November 15, 2012 by Reader's Connection
When I got Robbie the Robot for Christmas, he was positioned in front of the tree and could gaze out robotically over the living room. Each of us boys received a treasure, every year, that we had asked for especially; and these were always on display when we came downstairs. When I was eighteen, though, and asked especially for a copy of Death on the Installment Plan, by Louis-Ferdinand Céline, my mother put it in a shirt box and snuck it up under the tree.
With that in mind, I hesitated before putting Mortality, by Christopher Hitchens, on this year’s list of gift suggestions. Embattled atheist Hitchens, who died last December, was suffering from esophageal cancer when he wrote the pieces that are gathered here.
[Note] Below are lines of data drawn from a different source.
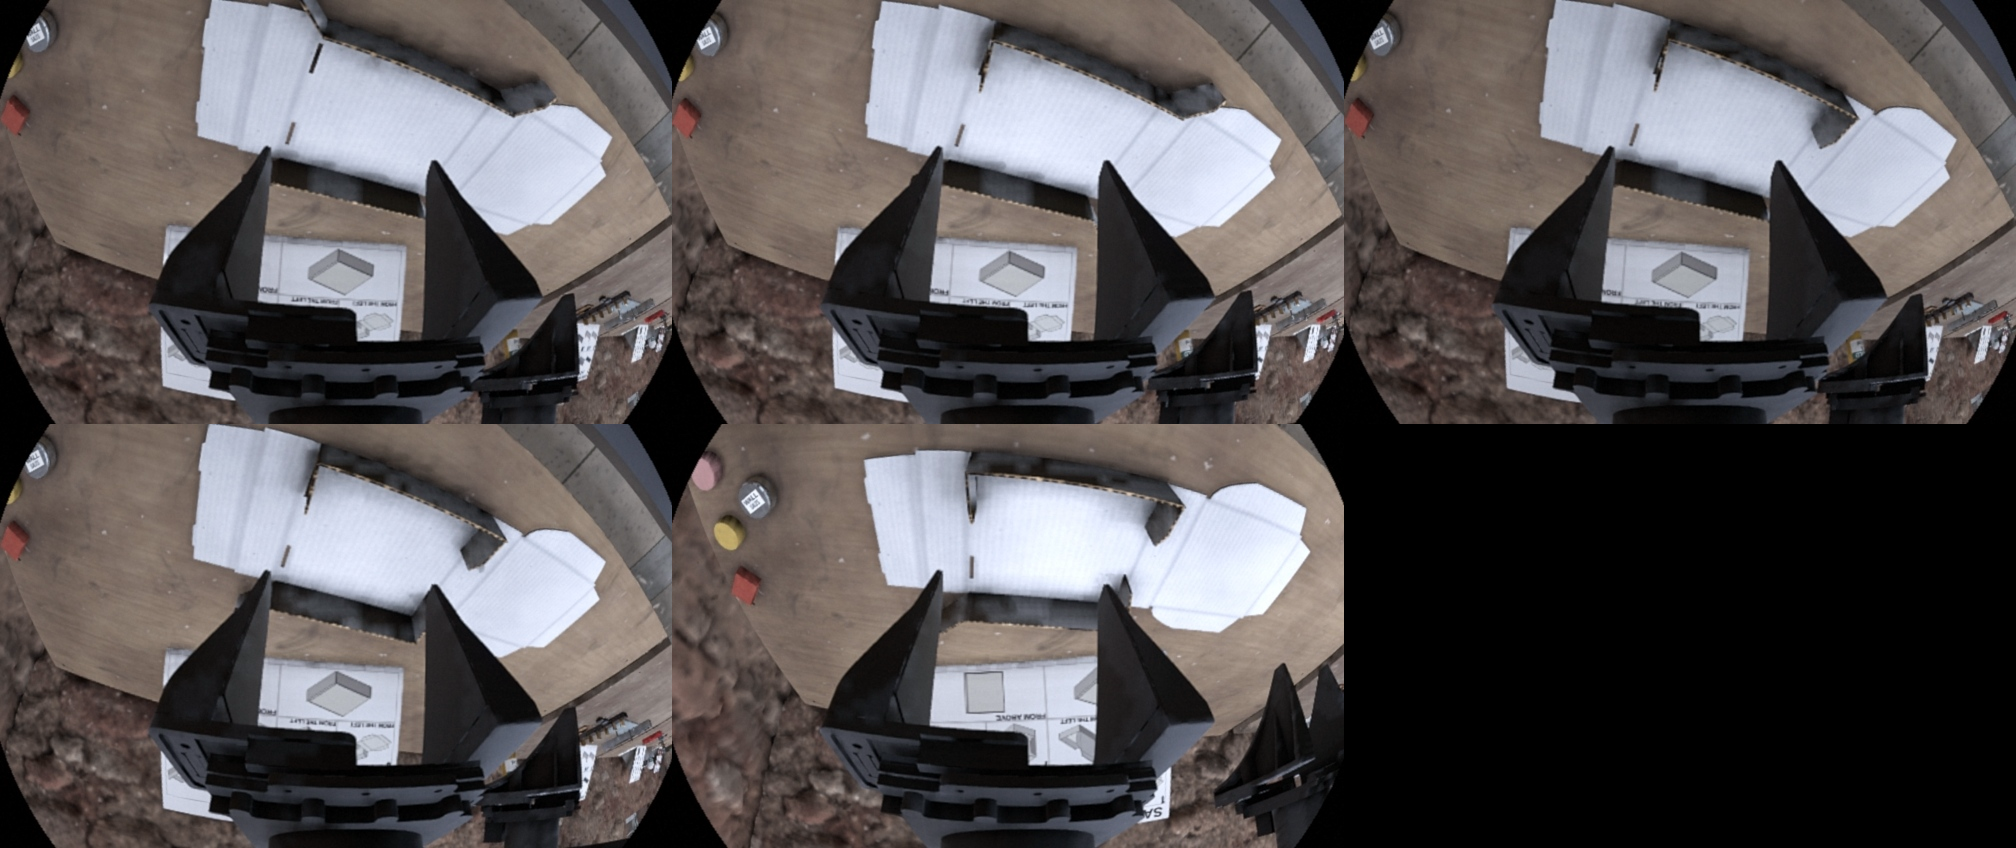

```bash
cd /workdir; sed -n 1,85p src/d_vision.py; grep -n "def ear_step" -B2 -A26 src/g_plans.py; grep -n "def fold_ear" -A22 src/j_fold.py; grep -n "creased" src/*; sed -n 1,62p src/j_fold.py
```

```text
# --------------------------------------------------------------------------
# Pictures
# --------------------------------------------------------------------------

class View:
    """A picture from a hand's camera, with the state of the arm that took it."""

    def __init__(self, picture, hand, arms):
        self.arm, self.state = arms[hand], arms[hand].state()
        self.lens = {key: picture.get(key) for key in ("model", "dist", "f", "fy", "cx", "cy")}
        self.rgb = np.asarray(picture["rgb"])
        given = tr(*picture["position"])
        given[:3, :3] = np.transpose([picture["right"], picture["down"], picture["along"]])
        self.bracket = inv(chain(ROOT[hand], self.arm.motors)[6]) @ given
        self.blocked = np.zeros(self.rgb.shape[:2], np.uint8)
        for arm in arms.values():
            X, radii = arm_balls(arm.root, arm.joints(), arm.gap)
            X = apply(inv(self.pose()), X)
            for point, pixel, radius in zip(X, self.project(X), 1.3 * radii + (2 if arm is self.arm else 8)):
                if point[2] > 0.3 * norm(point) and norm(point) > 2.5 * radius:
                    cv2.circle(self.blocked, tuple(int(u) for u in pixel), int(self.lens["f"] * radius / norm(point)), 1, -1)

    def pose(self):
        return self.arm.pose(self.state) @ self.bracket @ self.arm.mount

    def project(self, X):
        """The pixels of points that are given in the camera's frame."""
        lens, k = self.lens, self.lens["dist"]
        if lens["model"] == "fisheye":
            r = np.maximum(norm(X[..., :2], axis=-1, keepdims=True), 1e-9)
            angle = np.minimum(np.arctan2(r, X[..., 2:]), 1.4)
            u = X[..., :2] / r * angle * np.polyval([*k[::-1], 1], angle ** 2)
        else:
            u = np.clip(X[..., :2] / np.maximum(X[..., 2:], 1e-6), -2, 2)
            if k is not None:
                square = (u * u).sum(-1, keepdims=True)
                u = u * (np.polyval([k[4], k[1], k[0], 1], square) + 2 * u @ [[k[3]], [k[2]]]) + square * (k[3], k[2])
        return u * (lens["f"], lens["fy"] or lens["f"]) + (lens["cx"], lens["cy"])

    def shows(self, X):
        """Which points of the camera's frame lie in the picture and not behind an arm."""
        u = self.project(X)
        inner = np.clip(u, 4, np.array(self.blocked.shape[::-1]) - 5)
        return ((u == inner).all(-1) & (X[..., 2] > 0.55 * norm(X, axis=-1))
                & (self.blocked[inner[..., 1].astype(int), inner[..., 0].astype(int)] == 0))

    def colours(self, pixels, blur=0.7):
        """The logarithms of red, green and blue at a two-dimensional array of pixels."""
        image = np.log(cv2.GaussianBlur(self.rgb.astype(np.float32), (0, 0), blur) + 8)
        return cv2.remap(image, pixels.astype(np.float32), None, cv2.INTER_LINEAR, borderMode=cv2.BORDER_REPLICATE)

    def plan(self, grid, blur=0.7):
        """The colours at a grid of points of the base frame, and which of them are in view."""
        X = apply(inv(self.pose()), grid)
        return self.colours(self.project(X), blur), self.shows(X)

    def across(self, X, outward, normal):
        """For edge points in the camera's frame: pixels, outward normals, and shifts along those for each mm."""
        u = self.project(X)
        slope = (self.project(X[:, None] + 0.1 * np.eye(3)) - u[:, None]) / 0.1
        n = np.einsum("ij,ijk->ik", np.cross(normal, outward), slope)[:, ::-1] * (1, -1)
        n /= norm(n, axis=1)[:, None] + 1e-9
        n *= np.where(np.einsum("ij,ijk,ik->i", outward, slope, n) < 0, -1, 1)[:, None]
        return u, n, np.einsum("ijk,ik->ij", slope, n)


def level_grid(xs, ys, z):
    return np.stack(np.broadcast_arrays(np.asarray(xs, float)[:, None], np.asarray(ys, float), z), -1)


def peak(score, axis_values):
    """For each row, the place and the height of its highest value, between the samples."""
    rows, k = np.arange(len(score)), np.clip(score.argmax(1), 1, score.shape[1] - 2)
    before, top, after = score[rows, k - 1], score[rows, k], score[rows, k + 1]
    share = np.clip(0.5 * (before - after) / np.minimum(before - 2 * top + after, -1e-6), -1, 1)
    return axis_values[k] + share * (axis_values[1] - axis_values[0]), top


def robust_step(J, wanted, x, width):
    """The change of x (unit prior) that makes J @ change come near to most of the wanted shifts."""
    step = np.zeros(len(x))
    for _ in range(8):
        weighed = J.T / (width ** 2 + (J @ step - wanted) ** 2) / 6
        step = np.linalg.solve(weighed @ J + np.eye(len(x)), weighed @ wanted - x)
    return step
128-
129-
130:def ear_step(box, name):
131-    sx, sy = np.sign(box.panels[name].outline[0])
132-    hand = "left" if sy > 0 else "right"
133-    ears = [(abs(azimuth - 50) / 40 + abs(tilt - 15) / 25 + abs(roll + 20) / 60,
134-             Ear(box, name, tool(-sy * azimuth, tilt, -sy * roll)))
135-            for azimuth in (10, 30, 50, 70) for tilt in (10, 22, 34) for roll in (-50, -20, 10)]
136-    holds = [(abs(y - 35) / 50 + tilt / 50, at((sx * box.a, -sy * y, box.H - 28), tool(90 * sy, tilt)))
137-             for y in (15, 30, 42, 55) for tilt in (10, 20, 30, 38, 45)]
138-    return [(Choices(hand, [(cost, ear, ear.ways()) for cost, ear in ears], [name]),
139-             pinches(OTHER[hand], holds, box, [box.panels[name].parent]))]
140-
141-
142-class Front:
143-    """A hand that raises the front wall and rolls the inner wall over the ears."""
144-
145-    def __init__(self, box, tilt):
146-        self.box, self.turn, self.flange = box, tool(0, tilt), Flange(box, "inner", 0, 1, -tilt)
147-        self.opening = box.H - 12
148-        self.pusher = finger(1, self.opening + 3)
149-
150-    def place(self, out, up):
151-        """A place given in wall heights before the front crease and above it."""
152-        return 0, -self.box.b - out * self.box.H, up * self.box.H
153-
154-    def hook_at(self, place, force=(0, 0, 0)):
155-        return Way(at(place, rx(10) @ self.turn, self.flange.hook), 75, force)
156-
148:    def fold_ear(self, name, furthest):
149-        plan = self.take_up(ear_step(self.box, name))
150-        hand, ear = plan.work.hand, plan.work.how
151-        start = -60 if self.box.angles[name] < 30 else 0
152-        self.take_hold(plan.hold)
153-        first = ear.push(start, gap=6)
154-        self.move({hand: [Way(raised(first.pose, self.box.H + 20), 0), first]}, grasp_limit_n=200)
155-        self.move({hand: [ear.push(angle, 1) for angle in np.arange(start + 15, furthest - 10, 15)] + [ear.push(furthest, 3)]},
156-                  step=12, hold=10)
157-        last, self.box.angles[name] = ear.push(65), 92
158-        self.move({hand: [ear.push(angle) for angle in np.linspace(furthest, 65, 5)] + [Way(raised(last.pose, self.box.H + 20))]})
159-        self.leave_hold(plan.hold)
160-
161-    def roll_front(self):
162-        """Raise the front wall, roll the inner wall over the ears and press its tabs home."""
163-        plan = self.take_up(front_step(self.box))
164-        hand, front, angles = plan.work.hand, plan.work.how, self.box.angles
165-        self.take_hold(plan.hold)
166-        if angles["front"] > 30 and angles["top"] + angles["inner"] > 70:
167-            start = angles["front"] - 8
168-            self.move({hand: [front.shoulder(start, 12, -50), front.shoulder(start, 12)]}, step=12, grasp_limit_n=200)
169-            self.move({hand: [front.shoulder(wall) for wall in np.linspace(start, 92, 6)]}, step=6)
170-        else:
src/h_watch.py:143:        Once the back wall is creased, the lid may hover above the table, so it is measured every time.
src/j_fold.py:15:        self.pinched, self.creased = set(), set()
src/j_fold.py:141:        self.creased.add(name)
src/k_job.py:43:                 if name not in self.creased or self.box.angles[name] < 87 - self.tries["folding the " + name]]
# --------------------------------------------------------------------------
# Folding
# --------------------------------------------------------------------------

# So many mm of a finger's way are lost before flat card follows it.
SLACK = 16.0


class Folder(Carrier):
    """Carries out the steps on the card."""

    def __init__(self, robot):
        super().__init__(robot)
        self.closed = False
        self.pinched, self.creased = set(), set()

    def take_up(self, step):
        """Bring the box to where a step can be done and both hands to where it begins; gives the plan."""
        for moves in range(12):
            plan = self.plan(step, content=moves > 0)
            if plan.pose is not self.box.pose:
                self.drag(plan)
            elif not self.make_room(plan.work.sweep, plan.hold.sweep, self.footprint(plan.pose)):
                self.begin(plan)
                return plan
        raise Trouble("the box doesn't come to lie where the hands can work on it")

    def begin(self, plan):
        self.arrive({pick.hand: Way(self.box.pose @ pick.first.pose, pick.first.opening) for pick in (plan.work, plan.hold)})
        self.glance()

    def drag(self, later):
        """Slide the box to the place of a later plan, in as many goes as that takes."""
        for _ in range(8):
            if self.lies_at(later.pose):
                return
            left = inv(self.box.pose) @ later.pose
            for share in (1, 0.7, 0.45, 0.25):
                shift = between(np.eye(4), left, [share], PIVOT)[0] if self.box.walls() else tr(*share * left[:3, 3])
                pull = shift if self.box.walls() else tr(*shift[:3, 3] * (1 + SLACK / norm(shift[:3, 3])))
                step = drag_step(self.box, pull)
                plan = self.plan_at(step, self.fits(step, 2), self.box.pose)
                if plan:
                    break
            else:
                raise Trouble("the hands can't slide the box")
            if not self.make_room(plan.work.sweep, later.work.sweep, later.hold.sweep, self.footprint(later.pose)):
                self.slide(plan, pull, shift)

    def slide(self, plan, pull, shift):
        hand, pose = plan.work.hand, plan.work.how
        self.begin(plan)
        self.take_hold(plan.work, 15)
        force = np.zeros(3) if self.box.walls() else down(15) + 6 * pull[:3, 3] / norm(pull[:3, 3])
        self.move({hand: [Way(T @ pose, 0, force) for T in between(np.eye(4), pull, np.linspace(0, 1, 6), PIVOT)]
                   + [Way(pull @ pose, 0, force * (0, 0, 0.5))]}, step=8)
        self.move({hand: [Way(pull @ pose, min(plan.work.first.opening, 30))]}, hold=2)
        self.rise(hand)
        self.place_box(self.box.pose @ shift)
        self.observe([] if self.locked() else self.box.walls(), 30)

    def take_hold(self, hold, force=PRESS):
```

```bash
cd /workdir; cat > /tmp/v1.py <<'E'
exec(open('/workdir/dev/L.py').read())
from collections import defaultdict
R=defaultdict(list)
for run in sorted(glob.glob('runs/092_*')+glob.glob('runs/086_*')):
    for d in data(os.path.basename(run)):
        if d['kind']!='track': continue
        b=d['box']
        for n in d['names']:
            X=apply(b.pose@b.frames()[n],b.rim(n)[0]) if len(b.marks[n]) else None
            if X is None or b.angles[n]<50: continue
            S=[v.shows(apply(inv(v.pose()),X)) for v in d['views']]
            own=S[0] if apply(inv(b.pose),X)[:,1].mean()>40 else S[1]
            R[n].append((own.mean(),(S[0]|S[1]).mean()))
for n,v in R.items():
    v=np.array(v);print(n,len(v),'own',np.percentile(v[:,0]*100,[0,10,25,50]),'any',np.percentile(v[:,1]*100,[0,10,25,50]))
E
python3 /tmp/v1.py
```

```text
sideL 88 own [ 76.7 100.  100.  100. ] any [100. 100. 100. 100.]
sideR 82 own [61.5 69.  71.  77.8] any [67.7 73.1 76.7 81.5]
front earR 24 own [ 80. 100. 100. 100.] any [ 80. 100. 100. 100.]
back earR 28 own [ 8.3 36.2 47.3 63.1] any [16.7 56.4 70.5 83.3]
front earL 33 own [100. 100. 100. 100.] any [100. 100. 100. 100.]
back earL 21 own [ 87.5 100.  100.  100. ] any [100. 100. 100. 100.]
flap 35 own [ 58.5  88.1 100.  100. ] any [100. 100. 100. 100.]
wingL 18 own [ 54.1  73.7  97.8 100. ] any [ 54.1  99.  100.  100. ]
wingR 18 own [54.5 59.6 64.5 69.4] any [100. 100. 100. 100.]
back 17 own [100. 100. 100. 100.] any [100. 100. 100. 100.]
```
He never retreats from his atheist stance in these pages–indeed, he shines merciless light on those who exalt in the idea that he is being punished by God.
Your first thought might be: Nobody wants that book for a holiday gift. But my wife gave it to me for my birthday, last month, and I can promise that you don’t have to be an atheist to enjoy it. If any souls on your list love good essay writing, they might go for Hitchens, as long as you put some thought into how you present the gift. Don’t just clunk Mortality down next to someone’s pumpkin pie.
Hitchens writes of having migrated to “the sick country,” and he offers a little travelogue:
The new land is quite welcoming in its way. Everybody smiles encouragingly and there appears to be absolutely no racism. A generally egalitarian spirit prevails, and those who run the place have obviously got where they are on merit and hard work. As against that, the humor is a touch feeble and repetitive, there seems to be almost no talk of sex, and the cuisine is the worst of any destination I have ever visited.
Speaking of sex:
But I wasn’t quite prepared for the way that my razor blade would suddenly go slipping pointlessly down my face, meeting no stubble. Or for the way that my newly smooth upper lip would begin to look as if it had undergone electrolysis, causing me to look a bit too much like somebody’s maiden auntie. (The chest hair that was once the toast of two continents hasn’t yet wilted, but so much of it was shaved off for various hospital incisions that it’s a rather patchy affair.) I feel upsettingly denatured. If Penélope Cruz were one of my nurses, I wouldn’t even notice.
If you’ve guessed that not every page can be laced with humor, you’re right. But every page is clear-eyed, and gives some glimpse of a journey that none of us wants to take. I’m grateful, and in awe of this man’s ability to stick to his writing. You know that expression, Whatever doesn’t kill me makes me stronger? Hitchens thought it was a bunch of crap. Though of course he puts that more eloquently.